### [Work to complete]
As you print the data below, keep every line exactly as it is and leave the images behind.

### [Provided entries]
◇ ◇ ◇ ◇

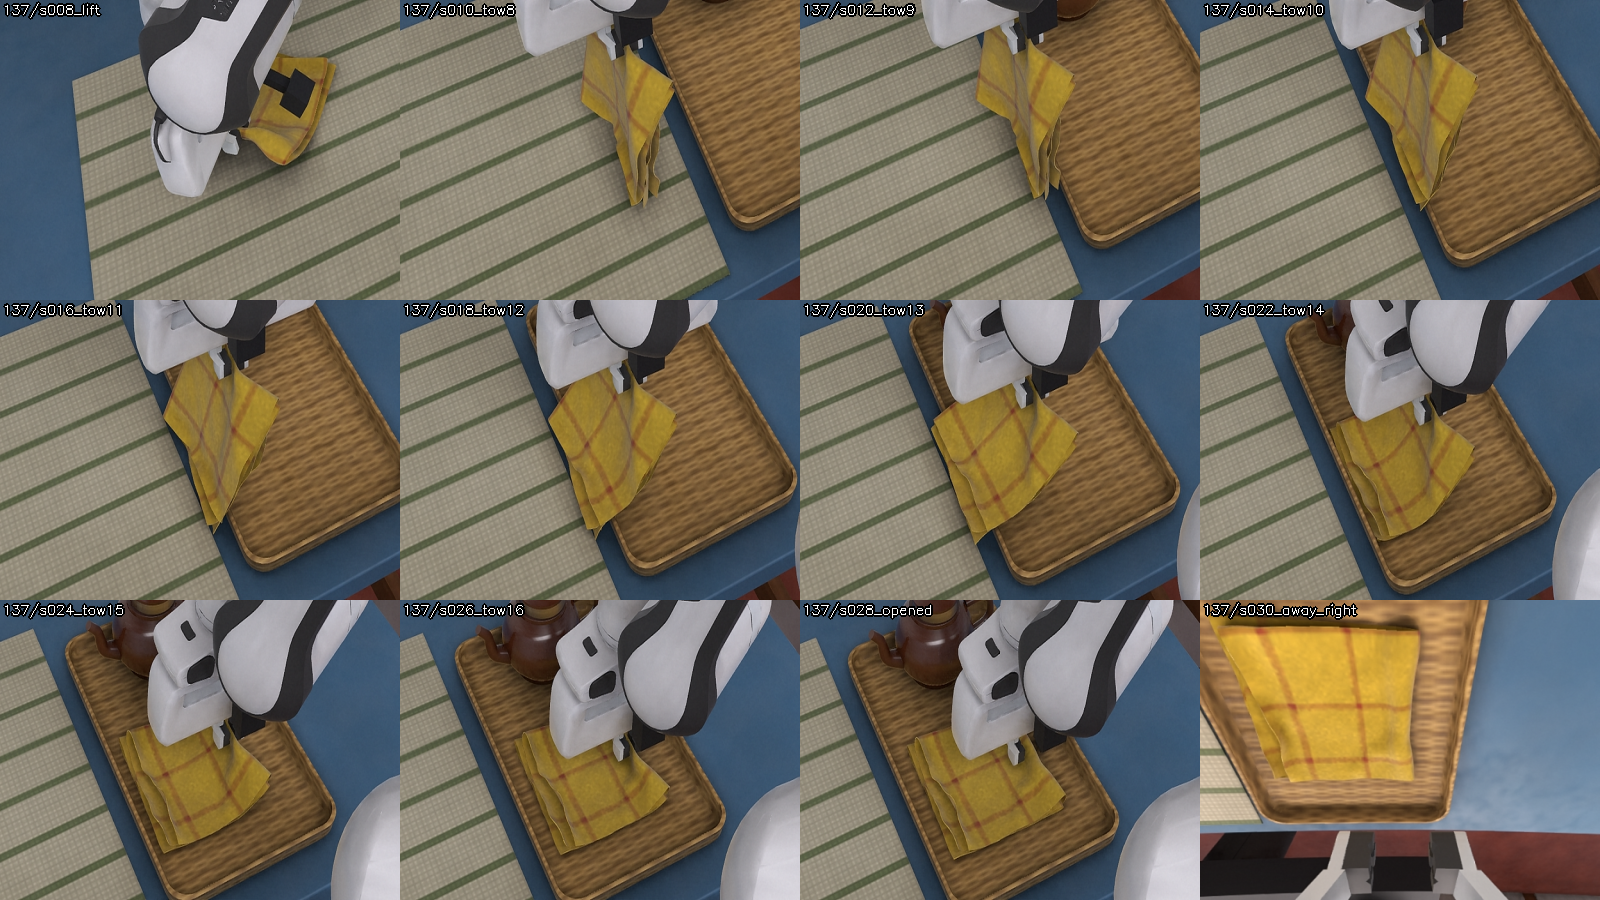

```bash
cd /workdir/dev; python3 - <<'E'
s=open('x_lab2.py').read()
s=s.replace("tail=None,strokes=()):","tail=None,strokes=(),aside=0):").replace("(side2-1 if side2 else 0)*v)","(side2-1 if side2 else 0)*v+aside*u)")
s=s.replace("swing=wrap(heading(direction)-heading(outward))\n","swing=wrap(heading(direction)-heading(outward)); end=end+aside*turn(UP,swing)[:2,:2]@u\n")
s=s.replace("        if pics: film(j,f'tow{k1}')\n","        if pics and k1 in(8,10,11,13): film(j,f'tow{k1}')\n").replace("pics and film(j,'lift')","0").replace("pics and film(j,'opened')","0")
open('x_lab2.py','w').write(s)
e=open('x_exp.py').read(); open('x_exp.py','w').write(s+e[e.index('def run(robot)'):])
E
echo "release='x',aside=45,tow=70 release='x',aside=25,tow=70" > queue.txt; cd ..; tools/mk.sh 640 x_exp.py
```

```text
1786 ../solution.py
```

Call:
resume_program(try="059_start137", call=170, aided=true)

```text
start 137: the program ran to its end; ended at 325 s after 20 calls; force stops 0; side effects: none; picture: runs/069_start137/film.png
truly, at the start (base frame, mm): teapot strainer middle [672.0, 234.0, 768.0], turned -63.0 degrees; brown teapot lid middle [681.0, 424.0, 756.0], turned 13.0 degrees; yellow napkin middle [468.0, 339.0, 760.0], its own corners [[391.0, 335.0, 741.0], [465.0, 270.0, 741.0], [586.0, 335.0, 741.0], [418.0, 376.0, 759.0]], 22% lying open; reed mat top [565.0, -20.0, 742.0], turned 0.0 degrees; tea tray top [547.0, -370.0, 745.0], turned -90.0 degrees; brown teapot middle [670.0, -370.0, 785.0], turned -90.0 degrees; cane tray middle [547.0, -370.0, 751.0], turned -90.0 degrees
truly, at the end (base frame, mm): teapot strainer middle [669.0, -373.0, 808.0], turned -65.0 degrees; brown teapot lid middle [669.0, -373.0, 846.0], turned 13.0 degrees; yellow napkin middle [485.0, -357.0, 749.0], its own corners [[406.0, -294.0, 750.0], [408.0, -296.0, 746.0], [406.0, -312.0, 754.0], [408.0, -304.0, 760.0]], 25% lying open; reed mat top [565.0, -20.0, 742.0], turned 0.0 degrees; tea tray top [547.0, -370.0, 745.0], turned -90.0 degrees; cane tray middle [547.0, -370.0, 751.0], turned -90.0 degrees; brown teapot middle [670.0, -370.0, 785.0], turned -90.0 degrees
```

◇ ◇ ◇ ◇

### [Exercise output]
```bash
cd /workdir/dev; python3 - <<'E'
s=open('x_lab2.py').read()
s=s.replace("tail=None,strokes=()):","tail=None,strokes=(),aside=0):").replace("(side2-1 if side2 else 0)*v)","(side2-1 if side2 else 0)*v+aside*u)")
s=s.replace("swing=wrap(heading(direction)-heading(outward))\n","swing=wrap(heading(direction)-heading(outward)); end=end+aside*turn(UP,swing)[:2,:2]@u\n")
s=s.replace("        if pics: film(j,f'tow{k1}')\n","        if pics and k1 in(8,10,11,13): film(j,f'tow{k1}')\n").replace("pics and film(j,'lift')","0").replace("pics and film(j,'opened')","0")
open('x_lab2.py','w').write(s)
e=open('x_exp.py').read(); open('x_exp.py','w').write(s+e[e.index('def run(robot)'):])
E
echo "release='x',aside=45,tow=70 release='x',aside=25,tow=70" > queue.txt; cd ..; tools/mk.sh 640 x_exp.py
```

```text
1786 ../solution.py
```

Call:
resume_program(try="059_start137", call=170, aided=true)

```text
start 137: the program ran to its end; ended at 325 s after 20 calls; force stops 0; side effects: none; picture: runs/069_start137/film.png
truly, at the start (base frame, mm): teapot strainer middle [672.0, 234.0, 768.0], turned -63.0 degrees; brown teapot lid middle [681.0, 424.0, 756.0], turned 13.0 degrees; yellow napkin middle [468.0, 339.0, 760.0], its own corners [[391.0, 335.0, 741.0], [465.0, 270.0, 741.0], [586.0, 335.0, 741.0], [418.0, 376.0, 759.0]], 22% lying open; reed mat top [565.0, -20.0, 742.0], turned 0.0 degrees; tea tray top [547.0, -370.0, 745.0], turned -90.0 degrees; brown teapot middle [670.0, -370.0, 785.0], turned -90.0 degrees; cane tray middle [547.0, -370.0, 751.0], turned -90.0 degrees
truly, at the end (base frame, mm): teapot strainer middle [669.0, -373.0, 808.0], turned -65.0 degrees; brown teapot lid middle [669.0, -373.0, 846.0], turned 13.0 degrees; yellow napkin middle [485.0, -357.0, 749.0], its own corners [[406.0, -294.0, 750.0], [408.0, -296.0, 746.0], [406.0, -312.0, 754.0], [408.0, -304.0, 760.0]], 25% lying open; reed mat top [565.0, -20.0, 742.0], turned 0.0 degrees; tea tray top [547.0, -370.0, 745.0], turned -90.0 degrees; cane tray middle [547.0, -370.0, 751.0], turned -90.0 degrees; brown teapot middle [670.0, -370.0, 785.0], turned -90.0 degrees
```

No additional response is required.